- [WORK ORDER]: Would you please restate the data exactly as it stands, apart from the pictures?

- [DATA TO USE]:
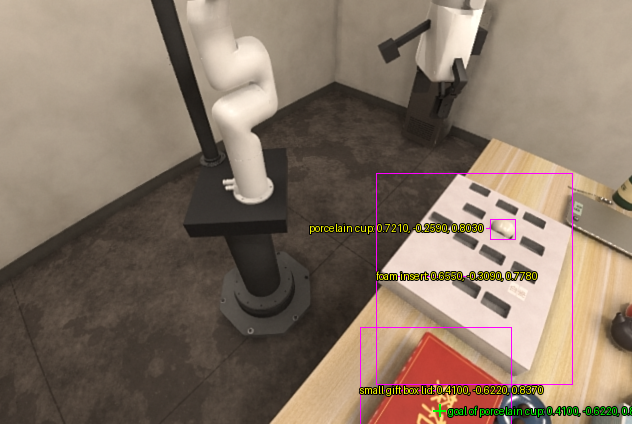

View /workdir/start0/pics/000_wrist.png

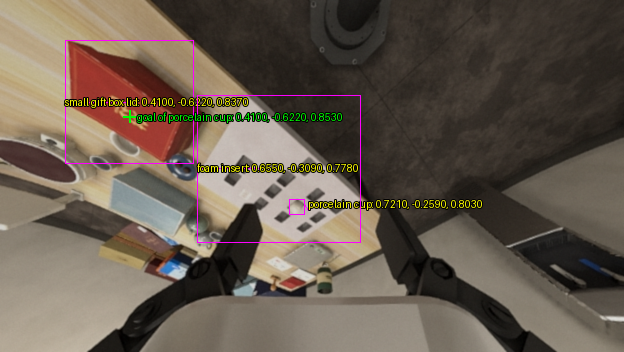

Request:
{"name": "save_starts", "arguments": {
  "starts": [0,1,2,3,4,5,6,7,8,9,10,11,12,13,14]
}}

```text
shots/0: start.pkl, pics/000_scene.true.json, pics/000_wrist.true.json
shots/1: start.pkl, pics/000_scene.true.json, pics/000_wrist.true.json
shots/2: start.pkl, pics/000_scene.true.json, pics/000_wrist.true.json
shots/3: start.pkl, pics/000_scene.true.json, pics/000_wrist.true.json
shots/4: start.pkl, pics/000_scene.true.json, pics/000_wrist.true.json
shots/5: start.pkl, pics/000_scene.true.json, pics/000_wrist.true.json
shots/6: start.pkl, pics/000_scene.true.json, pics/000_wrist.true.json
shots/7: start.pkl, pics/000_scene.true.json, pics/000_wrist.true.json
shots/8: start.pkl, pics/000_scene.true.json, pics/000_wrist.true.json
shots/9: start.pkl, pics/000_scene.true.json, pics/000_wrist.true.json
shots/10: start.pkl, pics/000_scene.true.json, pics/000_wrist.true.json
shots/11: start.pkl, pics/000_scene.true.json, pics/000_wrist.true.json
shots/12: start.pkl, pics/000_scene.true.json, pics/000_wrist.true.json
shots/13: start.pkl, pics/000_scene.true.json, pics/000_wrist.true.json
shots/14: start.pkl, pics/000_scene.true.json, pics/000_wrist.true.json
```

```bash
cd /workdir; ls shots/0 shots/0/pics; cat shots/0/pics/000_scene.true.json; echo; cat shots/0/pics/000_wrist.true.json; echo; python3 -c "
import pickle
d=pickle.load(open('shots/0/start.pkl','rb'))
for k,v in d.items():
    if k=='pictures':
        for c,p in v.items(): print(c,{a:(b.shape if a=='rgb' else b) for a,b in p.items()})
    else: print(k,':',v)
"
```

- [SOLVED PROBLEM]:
View /workdir/start0/pics/000_wrist.png


Request:
{"name": "save_starts", "arguments": {
  "starts": [0,1,2,3,4,5,6,7,8,9,10,11,12,13,14]
}}

```text
shots/0: start.pkl, pics/000_scene.true.json, pics/000_wrist.true.json
shots/1: start.pkl, pics/000_scene.true.json, pics/000_wrist.true.json
shots/2: start.pkl, pics/000_scene.true.json, pics/000_wrist.true.json
shots/3: start.pkl, pics/000_scene.true.json, pics/000_wrist.true.json
shots/4: start.pkl, pics/000_scene.true.json, pics/000_wrist.true.json
shots/5: start.pkl, pics/000_scene.true.json, pics/000_wrist.true.json
shots/6: start.pkl, pics/000_scene.true.json, pics/000_wrist.true.json
shots/7: start.pkl, pics/000_scene.true.json, pics/000_wrist.true.json
shots/8: start.pkl, pics/000_scene.true.json, pics/000_wrist.true.json
shots/9: start.pkl, pics/000_scene.true.json, pics/000_wrist.true.json
shots/10: start.pkl, pics/000_scene.true.json, pics/000_wrist.true.json
shots/11: start.pkl, pics/000_scene.true.json, pics/000_wrist.true.json
shots/12: start.pkl, pics/000_scene.true.json, pics/000_wrist.true.json
shots/13: start.pkl, pics/000_scene.true.json, pics/000_wrist.true.json
shots/14: start.pkl, pics/000_scene.true.json, pics/000_wrist.true.json
```

```bash
cd /workdir; ls shots/0 shots/0/pics; cat shots/0/pics/000_scene.true.json; echo; cat shots/0/pics/000_wrist.true.json; echo; python3 -c "
import pickle
d=pickle.load(open('shots/0/start.pkl','rb'))
for k,v in d.items():
    if k=='pictures':
        for c,p in v.items(): print(c,{a:(b.shape if a=='rgb' else b) for a,b in p.items()})
    else: print(k,':',v)
"
```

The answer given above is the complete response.